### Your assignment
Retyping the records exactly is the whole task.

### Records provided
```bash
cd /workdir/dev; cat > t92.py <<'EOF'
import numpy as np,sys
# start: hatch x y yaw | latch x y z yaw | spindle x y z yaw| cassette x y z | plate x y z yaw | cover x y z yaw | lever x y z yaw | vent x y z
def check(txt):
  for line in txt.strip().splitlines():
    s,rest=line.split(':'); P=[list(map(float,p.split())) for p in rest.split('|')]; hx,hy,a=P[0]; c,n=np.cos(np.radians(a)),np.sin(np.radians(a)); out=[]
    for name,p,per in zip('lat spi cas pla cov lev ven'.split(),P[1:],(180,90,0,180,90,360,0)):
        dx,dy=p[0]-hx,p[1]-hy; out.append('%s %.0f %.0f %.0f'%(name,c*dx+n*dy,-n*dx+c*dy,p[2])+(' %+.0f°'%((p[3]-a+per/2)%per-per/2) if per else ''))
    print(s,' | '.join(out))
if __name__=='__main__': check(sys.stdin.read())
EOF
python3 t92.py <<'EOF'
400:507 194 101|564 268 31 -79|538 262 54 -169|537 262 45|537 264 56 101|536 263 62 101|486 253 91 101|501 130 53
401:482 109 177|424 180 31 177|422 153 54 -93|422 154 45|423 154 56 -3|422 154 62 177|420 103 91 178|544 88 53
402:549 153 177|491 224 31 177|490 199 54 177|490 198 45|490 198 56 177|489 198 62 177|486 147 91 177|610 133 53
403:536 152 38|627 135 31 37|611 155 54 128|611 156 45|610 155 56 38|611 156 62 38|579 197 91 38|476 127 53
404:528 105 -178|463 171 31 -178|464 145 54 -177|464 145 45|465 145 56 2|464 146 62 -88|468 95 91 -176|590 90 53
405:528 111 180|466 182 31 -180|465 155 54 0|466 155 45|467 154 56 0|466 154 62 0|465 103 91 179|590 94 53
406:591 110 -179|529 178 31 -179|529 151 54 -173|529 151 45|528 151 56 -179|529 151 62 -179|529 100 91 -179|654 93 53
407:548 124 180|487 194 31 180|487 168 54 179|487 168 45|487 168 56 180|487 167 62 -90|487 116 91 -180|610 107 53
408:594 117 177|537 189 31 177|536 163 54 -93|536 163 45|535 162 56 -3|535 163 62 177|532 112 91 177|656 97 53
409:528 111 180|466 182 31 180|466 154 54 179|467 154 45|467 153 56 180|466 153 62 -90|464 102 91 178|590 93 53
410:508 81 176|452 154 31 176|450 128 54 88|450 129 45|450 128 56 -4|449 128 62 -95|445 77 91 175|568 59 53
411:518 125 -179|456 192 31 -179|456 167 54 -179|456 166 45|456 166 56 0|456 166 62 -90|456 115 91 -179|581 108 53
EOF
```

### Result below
```bash
cd /workdir/dev; cat > t92.py <<'EOF'
import numpy as np,sys
# start: hatch x y yaw | latch x y z yaw | spindle x y z yaw| cassette x y z | plate x y z yaw | cover x y z yaw | lever x y z yaw | vent x y z
def check(txt):
  for line in txt.strip().splitlines():
    s,rest=line.split(':'); P=[list(map(float,p.split())) for p in rest.split('|')]; hx,hy,a=P[0]; c,n=np.cos(np.radians(a)),np.sin(np.radians(a)); out=[]
    for name,p,per in zip('lat spi cas pla cov lev ven'.split(),P[1:],(180,90,0,180,90,360,0)):
        dx,dy=p[0]-hx,p[1]-hy; out.append('%s %.0f %.0f %.0f'%(name,c*dx+n*dy,-n*dx+c*dy,p[2])+(' %+.0f°'%((p[3]-a+per/2)%per-per/2) if per else ''))
    print(s,' | '.join(out))
if __name__=='__main__': check(sys.stdin.read())
EOF
python3 t92.py <<'EOF'
400:507 194 101|564 268 31 -79|538 262 54 -169|537 262 45|537 264 56 101|536 263 62 101|486 253 91 101|501 130 53
401:482 109 177|424 180 31 177|422 153 54 -93|422 154 45|423 154 56 -3|422 154 62 177|420 103 91 178|544 88 53
402:549 153 177|491 224 31 177|490 199 54 177|490 198 45|490 198 56 177|489 198 62 177|486 147 91 177|610 133 53
403:536 152 38|627 135 31 37|611 155 54 128|611 156 45|610 155 56 38|611 156 62 38|579 197 91 38|476 127 53
404:528 105 -178|463 171 31 -178|464 145 54 -177|464 145 45|465 145 56 2|464 146 62 -88|468 95 91 -176|590 90 53
405:528 111 180|466 182 31 -180|465 155 54 0|466 155 45|467 154 56 0|466 154 62 0|465 103 91 179|590 94 53
406:591 110 -179|529 178 31 -179|529 151 54 -173|529 151 45|528 151 56 -179|529 151 62 -179|529 100 91 -179|654 93 53
407:548 124 180|487 194 31 180|487 168 54 179|487 168 45|487 168 56 180|487 167 62 -90|487 116 91 -180|610 107 53
408:594 117 177|537 189 31 177|536 163 54 -93|536 163 45|535 162 56 -3|535 163 62 177|532 112 91 177|656 97 53
409:528 111 180|466 182 31 180|466 154 54 179|467 154 45|467 153 56 180|466 153 62 -90|464 102 91 178|590 93 53
410:508 81 176|452 154 31 176|450 128 54 88|450 129 45|450 128 56 -4|449 128 62 -95|445 77 91 175|568 59 53
411:518 125 -179|456 192 31 -179|456 167 54 -179|456 166 45|456 166 56 0|456 166 62 -90|456 115 91 -179|581 108 53
EOF
```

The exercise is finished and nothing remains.